Department of Microbiology, Immunology and Pathology, Metabolism of Infectious Diseases Laboratory, Mycobacteria Research Laboratories, College of Veterinary Medicine and Biomedical Sciences, Colorado State University, Fort Collins, CO, USA.
Department of Global Health and Social Medicine, Harvard Medical School, Boston, MA, USA.
Sci Rep. 2020 Oct 1;10(1):16257. doi: 10.1038/s41598-020-73212-y.

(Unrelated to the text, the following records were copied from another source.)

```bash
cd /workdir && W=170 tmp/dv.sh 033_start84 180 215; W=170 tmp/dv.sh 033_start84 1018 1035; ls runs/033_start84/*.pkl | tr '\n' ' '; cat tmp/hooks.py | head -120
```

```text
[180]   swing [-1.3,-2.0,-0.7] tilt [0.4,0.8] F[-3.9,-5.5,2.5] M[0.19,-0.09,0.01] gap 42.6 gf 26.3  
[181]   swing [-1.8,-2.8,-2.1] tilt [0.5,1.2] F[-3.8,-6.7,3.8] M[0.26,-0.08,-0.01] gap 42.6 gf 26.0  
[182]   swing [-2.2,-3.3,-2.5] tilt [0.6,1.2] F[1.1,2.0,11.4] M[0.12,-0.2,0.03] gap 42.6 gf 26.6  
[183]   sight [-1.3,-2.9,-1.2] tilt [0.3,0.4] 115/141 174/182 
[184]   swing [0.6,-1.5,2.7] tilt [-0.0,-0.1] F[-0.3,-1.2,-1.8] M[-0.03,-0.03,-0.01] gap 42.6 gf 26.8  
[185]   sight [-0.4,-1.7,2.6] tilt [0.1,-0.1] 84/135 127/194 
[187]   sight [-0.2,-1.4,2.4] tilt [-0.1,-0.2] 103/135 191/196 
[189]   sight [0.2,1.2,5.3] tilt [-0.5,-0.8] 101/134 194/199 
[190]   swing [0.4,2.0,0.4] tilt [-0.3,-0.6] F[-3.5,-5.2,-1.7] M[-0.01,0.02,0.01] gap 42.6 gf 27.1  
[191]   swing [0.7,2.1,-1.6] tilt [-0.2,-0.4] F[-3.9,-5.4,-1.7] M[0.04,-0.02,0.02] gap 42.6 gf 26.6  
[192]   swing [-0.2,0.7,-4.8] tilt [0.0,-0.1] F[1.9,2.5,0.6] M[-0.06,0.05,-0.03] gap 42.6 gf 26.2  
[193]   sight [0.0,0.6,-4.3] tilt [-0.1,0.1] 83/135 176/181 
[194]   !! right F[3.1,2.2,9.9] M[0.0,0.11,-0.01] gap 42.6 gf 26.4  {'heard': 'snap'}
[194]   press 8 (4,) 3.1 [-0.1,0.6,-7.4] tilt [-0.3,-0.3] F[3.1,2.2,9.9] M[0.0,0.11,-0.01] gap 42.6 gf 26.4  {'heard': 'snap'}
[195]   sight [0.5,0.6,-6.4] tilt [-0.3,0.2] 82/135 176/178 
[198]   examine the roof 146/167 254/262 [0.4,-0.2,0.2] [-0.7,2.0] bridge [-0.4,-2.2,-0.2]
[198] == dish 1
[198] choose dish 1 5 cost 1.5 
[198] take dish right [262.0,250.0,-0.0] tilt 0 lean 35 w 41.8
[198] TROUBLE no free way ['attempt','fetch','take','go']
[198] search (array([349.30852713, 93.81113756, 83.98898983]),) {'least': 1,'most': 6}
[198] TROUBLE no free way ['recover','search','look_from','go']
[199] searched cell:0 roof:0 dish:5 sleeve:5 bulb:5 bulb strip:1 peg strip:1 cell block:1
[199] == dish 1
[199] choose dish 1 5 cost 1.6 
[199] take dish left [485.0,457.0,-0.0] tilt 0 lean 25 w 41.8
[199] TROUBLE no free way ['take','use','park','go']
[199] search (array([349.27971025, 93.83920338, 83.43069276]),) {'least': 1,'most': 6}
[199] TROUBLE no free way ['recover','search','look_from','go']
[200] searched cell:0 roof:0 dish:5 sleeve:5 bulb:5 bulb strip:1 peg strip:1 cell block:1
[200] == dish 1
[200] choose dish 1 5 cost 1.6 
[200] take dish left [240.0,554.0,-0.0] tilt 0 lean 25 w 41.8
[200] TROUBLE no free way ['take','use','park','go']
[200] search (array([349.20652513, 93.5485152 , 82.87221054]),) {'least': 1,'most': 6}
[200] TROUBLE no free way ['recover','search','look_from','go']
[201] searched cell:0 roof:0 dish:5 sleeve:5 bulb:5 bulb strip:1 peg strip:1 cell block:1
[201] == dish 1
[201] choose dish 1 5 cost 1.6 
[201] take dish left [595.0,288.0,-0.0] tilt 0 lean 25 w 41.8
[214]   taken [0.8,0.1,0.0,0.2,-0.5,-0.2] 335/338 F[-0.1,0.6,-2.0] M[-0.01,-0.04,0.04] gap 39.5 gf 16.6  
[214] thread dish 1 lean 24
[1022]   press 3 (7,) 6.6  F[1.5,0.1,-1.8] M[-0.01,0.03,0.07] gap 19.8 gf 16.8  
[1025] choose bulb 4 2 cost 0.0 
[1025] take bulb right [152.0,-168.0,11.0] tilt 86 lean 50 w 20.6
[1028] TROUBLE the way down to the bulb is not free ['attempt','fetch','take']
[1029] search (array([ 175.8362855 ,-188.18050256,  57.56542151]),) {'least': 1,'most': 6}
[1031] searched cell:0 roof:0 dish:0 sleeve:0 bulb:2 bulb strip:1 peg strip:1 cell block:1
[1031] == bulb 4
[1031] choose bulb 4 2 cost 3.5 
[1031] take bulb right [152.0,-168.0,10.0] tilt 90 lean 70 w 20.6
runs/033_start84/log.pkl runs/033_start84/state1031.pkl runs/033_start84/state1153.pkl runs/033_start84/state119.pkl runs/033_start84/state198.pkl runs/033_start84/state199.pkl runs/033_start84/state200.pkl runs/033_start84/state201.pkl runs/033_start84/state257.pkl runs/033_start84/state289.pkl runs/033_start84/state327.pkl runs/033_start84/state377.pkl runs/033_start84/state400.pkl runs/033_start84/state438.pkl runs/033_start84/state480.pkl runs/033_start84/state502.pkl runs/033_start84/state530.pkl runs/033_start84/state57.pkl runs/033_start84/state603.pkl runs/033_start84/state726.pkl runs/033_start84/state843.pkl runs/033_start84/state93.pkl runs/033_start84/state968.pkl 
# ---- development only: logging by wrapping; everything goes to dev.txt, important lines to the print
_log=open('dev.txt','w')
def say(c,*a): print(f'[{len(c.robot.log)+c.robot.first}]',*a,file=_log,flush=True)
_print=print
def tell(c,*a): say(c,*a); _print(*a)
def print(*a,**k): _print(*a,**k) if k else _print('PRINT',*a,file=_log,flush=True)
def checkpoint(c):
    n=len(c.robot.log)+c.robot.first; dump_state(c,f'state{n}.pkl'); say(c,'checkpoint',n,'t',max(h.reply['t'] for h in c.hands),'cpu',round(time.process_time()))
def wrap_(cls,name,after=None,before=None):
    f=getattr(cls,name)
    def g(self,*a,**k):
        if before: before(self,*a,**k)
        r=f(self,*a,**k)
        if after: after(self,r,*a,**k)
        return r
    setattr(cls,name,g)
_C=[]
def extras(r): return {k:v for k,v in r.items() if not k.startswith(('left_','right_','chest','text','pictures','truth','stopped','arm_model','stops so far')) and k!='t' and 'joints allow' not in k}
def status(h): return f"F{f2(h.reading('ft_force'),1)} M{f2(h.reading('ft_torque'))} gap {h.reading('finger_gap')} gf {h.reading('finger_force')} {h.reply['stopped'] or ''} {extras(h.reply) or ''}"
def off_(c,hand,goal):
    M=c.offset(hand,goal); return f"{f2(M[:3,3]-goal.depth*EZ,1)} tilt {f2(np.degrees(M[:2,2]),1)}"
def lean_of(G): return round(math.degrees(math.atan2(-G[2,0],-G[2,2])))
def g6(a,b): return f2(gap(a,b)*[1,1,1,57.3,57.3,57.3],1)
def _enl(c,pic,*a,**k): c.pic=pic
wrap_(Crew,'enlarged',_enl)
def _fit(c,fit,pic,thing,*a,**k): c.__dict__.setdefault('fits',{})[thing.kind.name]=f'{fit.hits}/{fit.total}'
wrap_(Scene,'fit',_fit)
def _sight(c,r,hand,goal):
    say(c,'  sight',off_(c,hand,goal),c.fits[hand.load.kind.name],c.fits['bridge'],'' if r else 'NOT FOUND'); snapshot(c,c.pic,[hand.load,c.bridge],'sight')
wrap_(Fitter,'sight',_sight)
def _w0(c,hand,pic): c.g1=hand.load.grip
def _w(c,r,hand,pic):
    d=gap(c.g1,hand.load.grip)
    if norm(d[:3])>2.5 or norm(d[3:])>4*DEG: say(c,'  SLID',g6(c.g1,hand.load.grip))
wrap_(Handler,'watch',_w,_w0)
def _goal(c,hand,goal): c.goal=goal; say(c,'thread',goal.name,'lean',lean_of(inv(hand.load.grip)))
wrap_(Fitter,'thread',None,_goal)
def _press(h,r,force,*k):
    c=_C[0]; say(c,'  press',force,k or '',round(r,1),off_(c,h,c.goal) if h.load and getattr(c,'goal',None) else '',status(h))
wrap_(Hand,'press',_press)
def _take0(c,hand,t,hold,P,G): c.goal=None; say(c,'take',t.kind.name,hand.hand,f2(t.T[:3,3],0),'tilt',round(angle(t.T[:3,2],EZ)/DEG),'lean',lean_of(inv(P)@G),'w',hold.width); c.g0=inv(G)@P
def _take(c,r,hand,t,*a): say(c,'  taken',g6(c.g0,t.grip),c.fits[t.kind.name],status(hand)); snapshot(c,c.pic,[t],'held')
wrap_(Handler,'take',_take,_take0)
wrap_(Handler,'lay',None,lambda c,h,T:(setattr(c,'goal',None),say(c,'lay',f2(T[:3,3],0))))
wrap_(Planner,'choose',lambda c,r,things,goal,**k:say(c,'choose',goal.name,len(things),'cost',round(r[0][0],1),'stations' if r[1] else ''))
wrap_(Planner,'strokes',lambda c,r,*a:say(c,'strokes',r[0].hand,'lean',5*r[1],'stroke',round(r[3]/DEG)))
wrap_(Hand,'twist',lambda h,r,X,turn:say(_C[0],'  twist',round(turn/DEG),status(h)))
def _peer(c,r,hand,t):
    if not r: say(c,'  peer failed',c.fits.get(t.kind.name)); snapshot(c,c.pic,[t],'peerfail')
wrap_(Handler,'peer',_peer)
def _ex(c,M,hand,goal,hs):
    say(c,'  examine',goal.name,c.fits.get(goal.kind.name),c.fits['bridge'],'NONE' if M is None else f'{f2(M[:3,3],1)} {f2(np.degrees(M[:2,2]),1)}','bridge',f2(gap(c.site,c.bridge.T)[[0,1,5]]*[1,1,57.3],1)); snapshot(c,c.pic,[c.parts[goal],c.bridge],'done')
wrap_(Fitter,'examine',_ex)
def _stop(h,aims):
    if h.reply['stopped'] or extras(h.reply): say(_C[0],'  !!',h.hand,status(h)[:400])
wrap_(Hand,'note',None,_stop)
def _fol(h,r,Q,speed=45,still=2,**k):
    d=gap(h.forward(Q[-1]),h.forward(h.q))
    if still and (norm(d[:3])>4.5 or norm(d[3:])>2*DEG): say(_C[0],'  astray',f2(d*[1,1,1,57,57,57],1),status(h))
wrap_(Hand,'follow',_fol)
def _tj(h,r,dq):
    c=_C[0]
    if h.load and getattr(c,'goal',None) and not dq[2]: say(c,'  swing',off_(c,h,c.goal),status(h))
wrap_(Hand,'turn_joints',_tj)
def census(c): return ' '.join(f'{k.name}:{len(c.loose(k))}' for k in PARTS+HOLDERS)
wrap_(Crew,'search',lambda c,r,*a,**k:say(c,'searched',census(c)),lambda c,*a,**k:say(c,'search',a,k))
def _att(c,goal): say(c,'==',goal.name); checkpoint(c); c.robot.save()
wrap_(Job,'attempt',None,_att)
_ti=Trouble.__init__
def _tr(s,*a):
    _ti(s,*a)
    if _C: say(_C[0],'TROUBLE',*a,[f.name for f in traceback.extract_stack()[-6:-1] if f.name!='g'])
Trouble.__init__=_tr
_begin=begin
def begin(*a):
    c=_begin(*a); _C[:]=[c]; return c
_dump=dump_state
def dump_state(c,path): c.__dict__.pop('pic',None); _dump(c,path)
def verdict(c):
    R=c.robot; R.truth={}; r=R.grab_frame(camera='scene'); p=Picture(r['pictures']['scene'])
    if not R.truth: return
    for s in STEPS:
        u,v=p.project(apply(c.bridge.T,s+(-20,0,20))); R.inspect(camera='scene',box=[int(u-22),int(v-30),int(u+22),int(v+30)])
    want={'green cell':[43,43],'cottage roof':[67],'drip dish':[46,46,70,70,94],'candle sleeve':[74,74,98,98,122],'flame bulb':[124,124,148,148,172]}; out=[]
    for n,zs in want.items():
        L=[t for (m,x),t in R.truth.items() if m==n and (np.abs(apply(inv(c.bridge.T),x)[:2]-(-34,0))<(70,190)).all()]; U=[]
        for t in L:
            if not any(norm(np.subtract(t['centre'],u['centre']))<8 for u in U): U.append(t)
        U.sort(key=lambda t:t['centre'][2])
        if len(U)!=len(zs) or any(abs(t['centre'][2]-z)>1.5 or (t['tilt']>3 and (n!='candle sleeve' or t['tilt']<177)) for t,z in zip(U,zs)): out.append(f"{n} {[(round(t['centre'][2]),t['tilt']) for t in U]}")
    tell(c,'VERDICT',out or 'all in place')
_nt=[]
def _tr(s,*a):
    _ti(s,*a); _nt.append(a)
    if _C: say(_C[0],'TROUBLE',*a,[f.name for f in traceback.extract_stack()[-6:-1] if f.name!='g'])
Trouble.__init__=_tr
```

Tuberculosis (TB) is a chronic inflammatory disease that is often associated with alterations in systemic and cellular metabolism that resolves following successful antimicrobial drug treatment. We hypothesized that altered systemic glucose metabolism as a consequence of Mycobacterium tuberculosis (Mtb) infection, contributes to TB pathogenesis, and when normalized with anti-glycemic drugs would improve clinical outcomes. To test this hypothesis, guinea pigs were treated daily with the anti-diabetic drug metformin starting 4 weeks prior or concurrent with aerosol exposure to the H37Rv strain of Mtb. In the chronic stages of infection, Mtb infected metformin-treated animals had restored systemic insulin sensitivity but remained glucose intolerant as determined by oral glucose tolerance testing. Despite persistent glucose intolerance, metformin-treated guinea pigs had a 2.8-fold reduction in lung lesion burden and a 0.7 log decrease in CFUs. An alternative hypothesis that metformin treatment improved clinical disease by having a direct effect on immune cell energy metabolism was tested using extracellular flux analysis and flow cytometry. The proinflammatory immune response to Mtb infection in untreated guinea pigs was associated with a marked increase in energy metabolism (glycolysis and mitochondrial respiration) of peripheral blood mononuclear cells (PBMCs), which was normalized in metformin-treated guinea pigs. Moreover, both CD4 and CD8 T lymphocytes from Mtb infected, metformin treated animals maintained a more normal mitochondrial membrane potential while those isolated from untreated animals had persistent mitochondrial hyperpolarization. These data suggest that metformin promotes natural host resistance to Mtb infection by maintaining immune cell metabolic homeostasis and function during the chronic stages of active TB disease.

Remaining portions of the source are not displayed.